Will your children grow up in the same world that we did?
I think we all know the answer – the world really is different today than it was when we grew up.
If you are from my generation (just a few years ago!!), you’ll remember the changes. We went from changing the TV channel by hand to using a TV remote. From 8 track tapes to CDs. From hard wired telephones to cordless phones. And we started college with a word processor.
But the advances we dealt with came at a pace we could handle and for the most part, our parents could find teaching moments that helped us learn and grasp the changes. THAT IS SO MUCH HARDER TO DO TODAY. As kids, we were only at the beginning of the computer era. Today, the discoveries, advances and the application of those discoveries are happening incredibly fast and no one-not adult or child-can keep up with it all. Our kids live in a time of an incredible opportunity, but it can be a scary place if they don’t learn how to navigate and leverage it.
Recently, I had a conversation with a gentleman from Malaysia, Mr. Ken Leong. We spoke of our families and the frustrating facts of life that we all deal with when you have kids.

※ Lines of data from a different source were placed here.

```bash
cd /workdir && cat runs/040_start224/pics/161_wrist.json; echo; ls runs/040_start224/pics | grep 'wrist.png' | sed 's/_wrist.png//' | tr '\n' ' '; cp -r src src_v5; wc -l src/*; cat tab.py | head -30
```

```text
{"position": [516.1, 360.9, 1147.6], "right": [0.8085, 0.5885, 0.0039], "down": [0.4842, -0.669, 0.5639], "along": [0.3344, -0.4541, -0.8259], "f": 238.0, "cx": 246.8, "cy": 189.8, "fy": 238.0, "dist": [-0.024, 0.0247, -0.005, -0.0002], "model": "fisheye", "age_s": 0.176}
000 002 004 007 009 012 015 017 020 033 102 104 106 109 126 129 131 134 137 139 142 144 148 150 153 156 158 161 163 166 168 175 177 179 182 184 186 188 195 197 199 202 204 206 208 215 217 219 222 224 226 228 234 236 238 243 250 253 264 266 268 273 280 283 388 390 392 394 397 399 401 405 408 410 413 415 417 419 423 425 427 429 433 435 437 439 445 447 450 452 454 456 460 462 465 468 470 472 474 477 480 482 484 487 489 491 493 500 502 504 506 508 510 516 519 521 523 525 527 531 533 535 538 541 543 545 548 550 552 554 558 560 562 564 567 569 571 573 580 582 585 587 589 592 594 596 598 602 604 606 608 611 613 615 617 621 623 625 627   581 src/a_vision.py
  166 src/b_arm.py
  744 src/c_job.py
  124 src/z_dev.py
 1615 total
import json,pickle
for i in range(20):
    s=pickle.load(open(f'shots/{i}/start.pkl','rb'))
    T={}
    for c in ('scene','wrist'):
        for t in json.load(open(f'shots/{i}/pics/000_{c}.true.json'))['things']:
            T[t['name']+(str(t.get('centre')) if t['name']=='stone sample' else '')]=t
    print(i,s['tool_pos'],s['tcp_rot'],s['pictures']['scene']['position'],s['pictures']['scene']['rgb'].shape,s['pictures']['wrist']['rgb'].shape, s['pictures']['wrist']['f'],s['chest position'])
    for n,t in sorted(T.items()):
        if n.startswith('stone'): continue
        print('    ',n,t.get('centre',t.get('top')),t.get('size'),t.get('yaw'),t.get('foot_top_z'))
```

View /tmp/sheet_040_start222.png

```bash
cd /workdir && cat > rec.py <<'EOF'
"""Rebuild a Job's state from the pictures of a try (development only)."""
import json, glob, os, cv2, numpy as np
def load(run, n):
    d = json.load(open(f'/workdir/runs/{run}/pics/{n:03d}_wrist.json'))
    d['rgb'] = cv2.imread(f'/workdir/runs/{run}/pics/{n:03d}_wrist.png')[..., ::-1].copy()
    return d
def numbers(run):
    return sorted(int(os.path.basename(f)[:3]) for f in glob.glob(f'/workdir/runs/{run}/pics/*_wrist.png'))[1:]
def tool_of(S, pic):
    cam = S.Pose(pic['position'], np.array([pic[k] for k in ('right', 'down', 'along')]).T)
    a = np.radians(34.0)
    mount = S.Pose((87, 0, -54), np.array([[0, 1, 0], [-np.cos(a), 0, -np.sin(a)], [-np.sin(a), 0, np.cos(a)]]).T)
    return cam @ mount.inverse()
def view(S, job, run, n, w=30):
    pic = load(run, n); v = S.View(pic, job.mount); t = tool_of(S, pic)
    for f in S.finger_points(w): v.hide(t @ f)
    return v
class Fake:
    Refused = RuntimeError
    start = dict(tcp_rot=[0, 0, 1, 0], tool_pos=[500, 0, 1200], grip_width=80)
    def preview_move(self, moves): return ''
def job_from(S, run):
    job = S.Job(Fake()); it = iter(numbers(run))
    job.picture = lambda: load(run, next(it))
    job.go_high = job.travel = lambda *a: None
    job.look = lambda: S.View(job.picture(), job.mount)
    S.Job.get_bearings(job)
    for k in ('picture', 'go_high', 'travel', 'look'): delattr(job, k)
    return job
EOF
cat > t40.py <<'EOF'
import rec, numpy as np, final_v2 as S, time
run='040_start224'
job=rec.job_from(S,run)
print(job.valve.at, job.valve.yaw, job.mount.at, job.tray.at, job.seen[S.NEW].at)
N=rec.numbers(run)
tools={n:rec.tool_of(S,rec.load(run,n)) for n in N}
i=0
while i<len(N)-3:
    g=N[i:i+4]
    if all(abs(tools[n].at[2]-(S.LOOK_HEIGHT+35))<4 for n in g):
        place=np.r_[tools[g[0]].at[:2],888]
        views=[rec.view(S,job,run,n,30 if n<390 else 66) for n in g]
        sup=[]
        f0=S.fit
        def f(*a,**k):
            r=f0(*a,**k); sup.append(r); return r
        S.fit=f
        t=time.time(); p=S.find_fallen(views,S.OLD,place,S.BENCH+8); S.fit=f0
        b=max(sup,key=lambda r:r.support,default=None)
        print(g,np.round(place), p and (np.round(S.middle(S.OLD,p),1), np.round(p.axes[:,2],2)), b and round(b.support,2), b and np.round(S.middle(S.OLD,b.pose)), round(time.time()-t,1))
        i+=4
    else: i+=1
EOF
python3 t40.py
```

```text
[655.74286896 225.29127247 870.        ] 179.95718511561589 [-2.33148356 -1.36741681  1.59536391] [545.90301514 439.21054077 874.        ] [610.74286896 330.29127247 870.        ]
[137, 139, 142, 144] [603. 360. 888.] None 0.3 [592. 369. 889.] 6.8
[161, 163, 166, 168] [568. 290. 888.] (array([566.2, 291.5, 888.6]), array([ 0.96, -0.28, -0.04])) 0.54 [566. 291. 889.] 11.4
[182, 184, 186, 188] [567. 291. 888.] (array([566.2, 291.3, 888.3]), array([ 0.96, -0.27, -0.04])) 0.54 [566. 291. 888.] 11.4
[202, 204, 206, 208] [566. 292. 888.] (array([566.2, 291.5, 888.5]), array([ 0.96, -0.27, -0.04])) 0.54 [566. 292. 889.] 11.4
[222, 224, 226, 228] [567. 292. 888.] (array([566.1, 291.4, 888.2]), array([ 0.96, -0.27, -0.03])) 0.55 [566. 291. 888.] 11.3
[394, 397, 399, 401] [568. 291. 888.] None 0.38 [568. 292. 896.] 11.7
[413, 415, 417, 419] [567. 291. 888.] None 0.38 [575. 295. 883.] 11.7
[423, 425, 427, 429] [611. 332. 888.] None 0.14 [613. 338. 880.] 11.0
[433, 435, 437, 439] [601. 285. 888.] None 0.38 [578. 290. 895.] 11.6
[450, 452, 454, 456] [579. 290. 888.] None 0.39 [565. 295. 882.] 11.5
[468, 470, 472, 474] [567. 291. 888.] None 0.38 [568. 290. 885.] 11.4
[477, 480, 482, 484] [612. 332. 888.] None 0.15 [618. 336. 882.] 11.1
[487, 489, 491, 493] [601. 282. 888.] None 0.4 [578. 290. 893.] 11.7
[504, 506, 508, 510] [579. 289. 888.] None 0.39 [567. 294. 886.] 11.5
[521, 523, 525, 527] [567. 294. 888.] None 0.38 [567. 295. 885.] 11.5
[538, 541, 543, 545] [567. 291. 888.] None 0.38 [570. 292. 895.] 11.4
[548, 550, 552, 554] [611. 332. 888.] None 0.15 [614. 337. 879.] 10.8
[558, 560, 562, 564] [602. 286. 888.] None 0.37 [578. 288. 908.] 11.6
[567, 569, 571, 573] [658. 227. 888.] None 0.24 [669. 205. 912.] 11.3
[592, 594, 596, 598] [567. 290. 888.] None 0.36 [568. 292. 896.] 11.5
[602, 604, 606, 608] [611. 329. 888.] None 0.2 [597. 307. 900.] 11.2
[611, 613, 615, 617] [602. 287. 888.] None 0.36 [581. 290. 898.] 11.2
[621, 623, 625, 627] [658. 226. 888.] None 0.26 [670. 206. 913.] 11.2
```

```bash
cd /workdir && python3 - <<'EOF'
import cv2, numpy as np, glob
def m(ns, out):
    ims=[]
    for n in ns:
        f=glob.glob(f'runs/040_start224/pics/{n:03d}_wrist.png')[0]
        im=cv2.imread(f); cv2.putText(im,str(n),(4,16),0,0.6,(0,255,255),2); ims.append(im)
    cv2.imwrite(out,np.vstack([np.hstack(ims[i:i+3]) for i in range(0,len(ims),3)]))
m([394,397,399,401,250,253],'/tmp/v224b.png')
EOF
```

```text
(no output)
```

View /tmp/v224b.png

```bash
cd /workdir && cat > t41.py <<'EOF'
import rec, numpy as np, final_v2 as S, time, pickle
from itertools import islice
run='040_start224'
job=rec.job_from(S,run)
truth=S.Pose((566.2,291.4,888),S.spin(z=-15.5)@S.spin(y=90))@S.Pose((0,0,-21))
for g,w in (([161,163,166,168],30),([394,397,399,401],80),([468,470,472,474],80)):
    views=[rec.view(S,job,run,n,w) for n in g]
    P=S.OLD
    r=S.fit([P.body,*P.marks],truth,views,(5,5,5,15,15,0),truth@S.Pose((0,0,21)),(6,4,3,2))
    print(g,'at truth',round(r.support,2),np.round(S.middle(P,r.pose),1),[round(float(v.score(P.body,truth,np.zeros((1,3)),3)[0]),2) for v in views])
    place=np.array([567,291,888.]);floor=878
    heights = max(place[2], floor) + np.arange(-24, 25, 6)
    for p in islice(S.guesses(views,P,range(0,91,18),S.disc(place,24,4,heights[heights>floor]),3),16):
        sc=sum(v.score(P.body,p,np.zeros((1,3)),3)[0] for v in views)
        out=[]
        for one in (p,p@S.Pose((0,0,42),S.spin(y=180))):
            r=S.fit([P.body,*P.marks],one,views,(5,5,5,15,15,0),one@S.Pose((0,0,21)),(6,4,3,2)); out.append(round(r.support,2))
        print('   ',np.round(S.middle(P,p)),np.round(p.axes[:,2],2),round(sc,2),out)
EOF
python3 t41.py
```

As we spoke, I began to understand something that I can’t let go of. He told me that our children will experience as many technology advances as we did as kids. As parents, we will have similar conversations about how our kids should handle technology advances. His question to me was, am I prepared to help them to handle those changes and thrive in a tech-based world?
Then it hit me! What Mr. Ken Leong taught me is that every generation lives through technology changes. No generation is immune. And it is our job parents to find ways to teach our children how to use, but not be controlled by, the technology and tools now available to them. And there is my struggle – how do I help them succeed in a world that is so dominated by technology?
My children are 17 and 13. Over the years, I have thought about what I should teach them. Clothes, friends, alcohol, school, the list goes on. I have also reflected on the times that my parents would tell me what I should wear to school, how I should speak with adults and how to act like a gentleman. But my children have access to many more machines than we did: computers, robots, apps, smart phones and the internet of things. An endless amount of information and tools that gives them the ability to create an application almost as quickly as they dream it up.
Lately, I have come to realize that the most important tools I can teach my kids are not technical, but interpersonal. If I can teach them anything, I want to teach them to value the differences in the people around the world and how to use their voice and communicate with others. Technology is developed to serve a purpose and those purposes are determined by users. Users are people and to understand those people, we first need to talk with and understand them. It doesn’t no matter where you live in the world, the type of house you call home, or the religion you practice – none of those things will determine your pride and value. Talk to people. Learn their stories and that in turn will give you the knowledge you need to stay balanced and ahead of all the new applications of technology that are coming.
I now cherish the times when I hear myself sounding like my parents as they offered me advice that I didn’t want. And I still tell my kids to put the phones down and monitor their apps. I am learning to focus more on helping them understand how interpersonal skills will be the key to surviving in this new playing field. Be part of how your children apply new technologies so that you and they will be equipped to handle the changes that continue to come.